Decitabine and cedazuridine combination tablet is an oral anticancer drug used to treat myelodysplastic syndromes and acute myeloid leukemia.

I. Medication Precautions

1. Strictly Take on an Empty Stomach

(1) This medication must be taken on an empty stomach, i.e., at least 2 hours before or 2 hours after a meal.

(2) High-fat meals significantly reduce the absorption of decitabine, thereby affecting efficacy.

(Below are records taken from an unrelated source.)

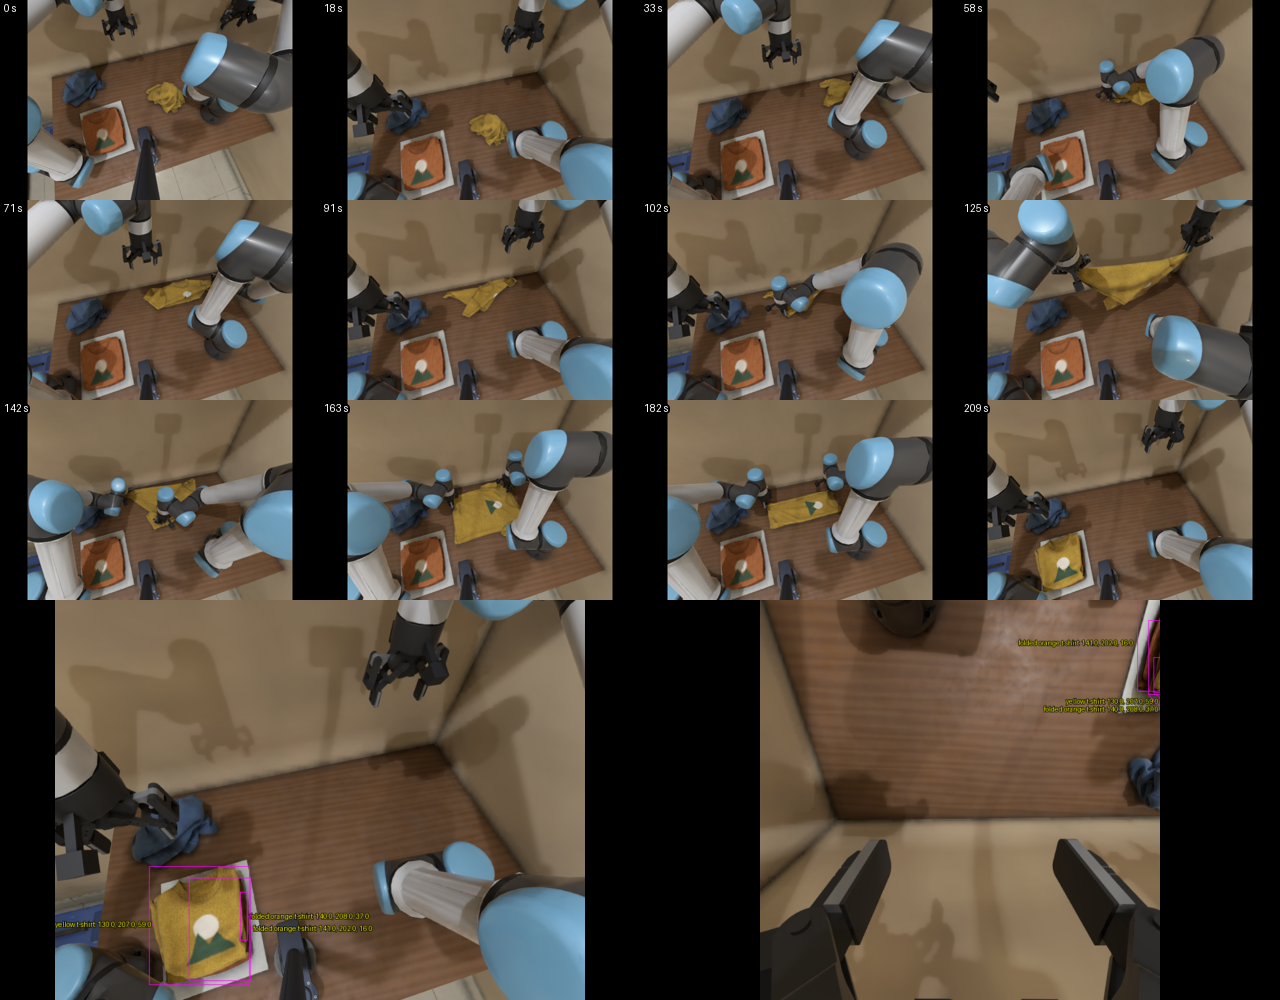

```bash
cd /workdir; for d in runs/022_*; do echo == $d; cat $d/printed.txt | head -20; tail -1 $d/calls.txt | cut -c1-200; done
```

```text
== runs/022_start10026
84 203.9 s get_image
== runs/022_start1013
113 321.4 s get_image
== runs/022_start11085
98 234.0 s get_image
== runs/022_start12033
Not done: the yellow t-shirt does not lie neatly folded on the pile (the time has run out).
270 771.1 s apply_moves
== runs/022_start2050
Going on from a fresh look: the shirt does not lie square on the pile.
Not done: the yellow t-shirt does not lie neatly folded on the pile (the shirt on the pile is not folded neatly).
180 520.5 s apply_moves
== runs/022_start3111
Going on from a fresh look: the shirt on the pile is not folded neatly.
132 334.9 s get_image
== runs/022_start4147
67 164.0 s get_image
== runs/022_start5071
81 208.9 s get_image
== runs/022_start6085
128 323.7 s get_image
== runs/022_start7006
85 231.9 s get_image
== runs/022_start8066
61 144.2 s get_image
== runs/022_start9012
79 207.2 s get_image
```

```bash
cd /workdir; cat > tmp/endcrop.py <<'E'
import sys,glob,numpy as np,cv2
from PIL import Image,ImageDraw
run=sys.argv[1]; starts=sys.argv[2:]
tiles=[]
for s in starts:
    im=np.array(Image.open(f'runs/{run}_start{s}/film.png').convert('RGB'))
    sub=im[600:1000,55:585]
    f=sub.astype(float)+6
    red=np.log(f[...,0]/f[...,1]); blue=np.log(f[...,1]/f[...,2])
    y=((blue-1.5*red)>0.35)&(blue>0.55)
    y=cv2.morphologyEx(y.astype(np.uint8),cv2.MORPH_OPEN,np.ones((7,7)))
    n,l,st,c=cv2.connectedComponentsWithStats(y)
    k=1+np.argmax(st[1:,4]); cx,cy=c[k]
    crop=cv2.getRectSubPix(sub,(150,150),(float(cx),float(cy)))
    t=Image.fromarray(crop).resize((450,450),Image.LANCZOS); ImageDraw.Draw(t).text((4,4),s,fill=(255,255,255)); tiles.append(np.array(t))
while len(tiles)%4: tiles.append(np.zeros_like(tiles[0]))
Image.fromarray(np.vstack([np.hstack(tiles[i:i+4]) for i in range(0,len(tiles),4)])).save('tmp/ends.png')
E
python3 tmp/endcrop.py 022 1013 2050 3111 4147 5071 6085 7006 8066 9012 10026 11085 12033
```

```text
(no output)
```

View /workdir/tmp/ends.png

2. Regular Blood Count Monitoring

(1) A complete blood count must be checked before treatment and before each cycle.

(2) This medication can cause severe myelosuppression, manifested as decreased white blood cells (especially neutrophils), platelets, and hemoglobin.

(3) If fever, chills, unusual bleeding or bruising, or extreme fatigue occur, seek immediate medical attention.

3. Infection Prevention

(1) Due to neutropenia, the risk of infection is significantly increased.

(2) During treatment, pay attention to hand hygiene, avoid crowded places, and use prophylactic antibiotics or white blood cell growth factors as directed by your physician.

4. Contraception and Pregnancy

(1) This medication can cause fetal harm.

(2) Women of childbearing potential must use effective contraception during treatment and for 6 months after the last dose, and pregnancy status should be confirmed before starting treatment.

(3) Men with partners of childbearing potential must use effective contraception during treatment and for 3 months after the last dose.

5. Breastfeeding and Fertility

(1) Breastfeeding is not recommended during treatment and for 2 weeks after the last dose.

(2) This medication may impair male fertility, manifested as reduced sperm count.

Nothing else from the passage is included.